Pemanasan Global: Penyebab Pergeseran Musim di Indonesia

Pemanasan global menjadi salah satu masalah yang sedang dihadapi dunia. Penyebabnya dapat dipengaruhi oleh aktivitas manusia maupun alam. Aktivitas manusia seperti penebangan hutan dan penggunaan alat-alat yang menghasilkan karbon tinggi. Lalu aktivitas alam seperti meletusnya gunung berapi, el Nina di lautan dan radiasi sinar matahari.
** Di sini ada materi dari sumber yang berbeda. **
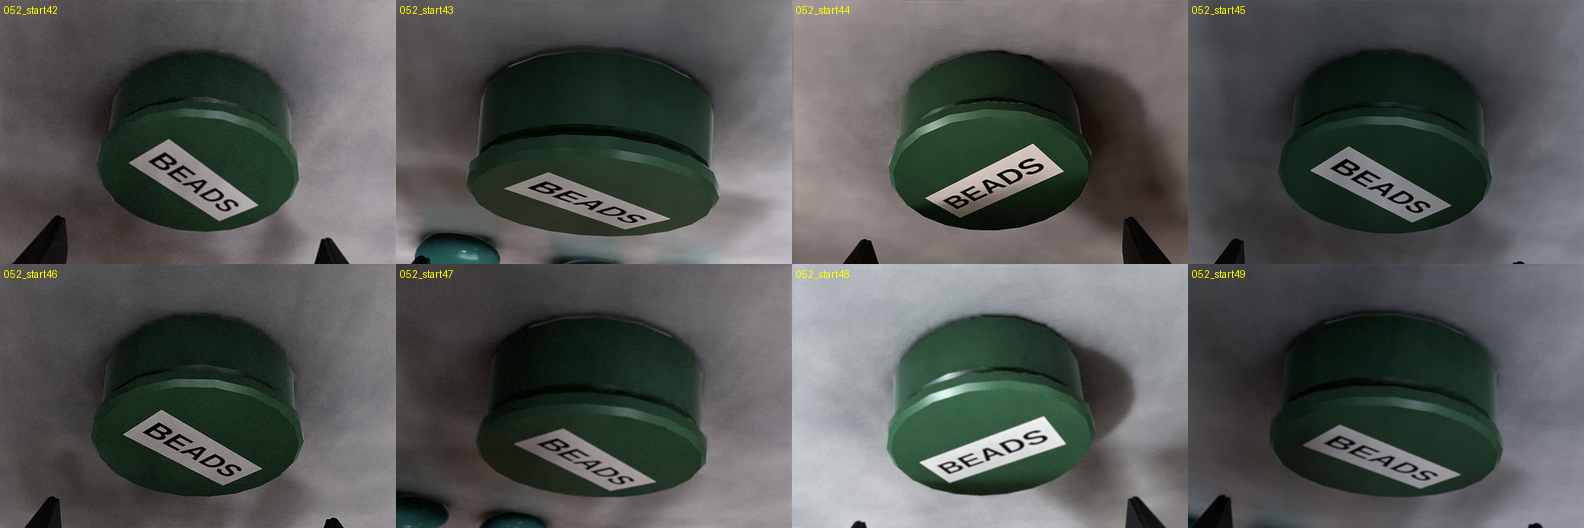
Akibatnya terjadilah perubahan iklim. Perubahan iklim adalah perubahan pada suhu, curah hujan, pola angin dan berbagai efek lain secara drastis. Salah satu dampak yang terjadi akibat adanya perubahan iklim adalah efek Gas Rumah Kaca. Gas Rumah Kaca adalah gas yang berada di atmosfer, yang memiliki fungsi menangkap energi matahari agar tidak kembali lagi seutuhnya ke atmosfer. Fungsi Gas Rumah Kaca sebenarnya menjaga suhu bumi untuk tetap stabil. Akan tetapi, jika konsentrasi Gas Rumah Kaca semakin meningkat akan terjadi penebalan lapisan atmosfir. Penebalan ini menyebabkan panas bumi terperangkap di atmosfer, sehingga mengakibatkan peningkatan suhu bumi. Beberapa senyawa yang menyebabkan gas rumah kaca adalah Karbondioksida (CO2), Nitro Oksida, Sulfur Oksida, Metana (CH4), Chlorofluorocarbon (CFC) dan Hydrofluorocarbon (HFC). Dampaknya berupa pergeseran musim.

Jika kita menengok negara kita, Indonesia, pergeseran musim sudah mulai terjadi. Biasanya, musim kemarau masuk pada bulan Maret atau April. Namun kini, musim kemarau masuk pada bulan Mei sampai Agustus. Pergeseran musim ini berdampak pada masyarakat. Penyebabnya karena Gas Rumah Kaca yang merupakan dampak dari penebangan hutan besar-besaran, masifnya penggunaan kendaran bermotor, penggunaan teknologi yang menghasilkan emisi gas, dan lain-lain. Akibatnya terjadi kekeringan, krisis air bersih, menurunnya produksi pertanian akibat gagal panen dan kebakaran hutan.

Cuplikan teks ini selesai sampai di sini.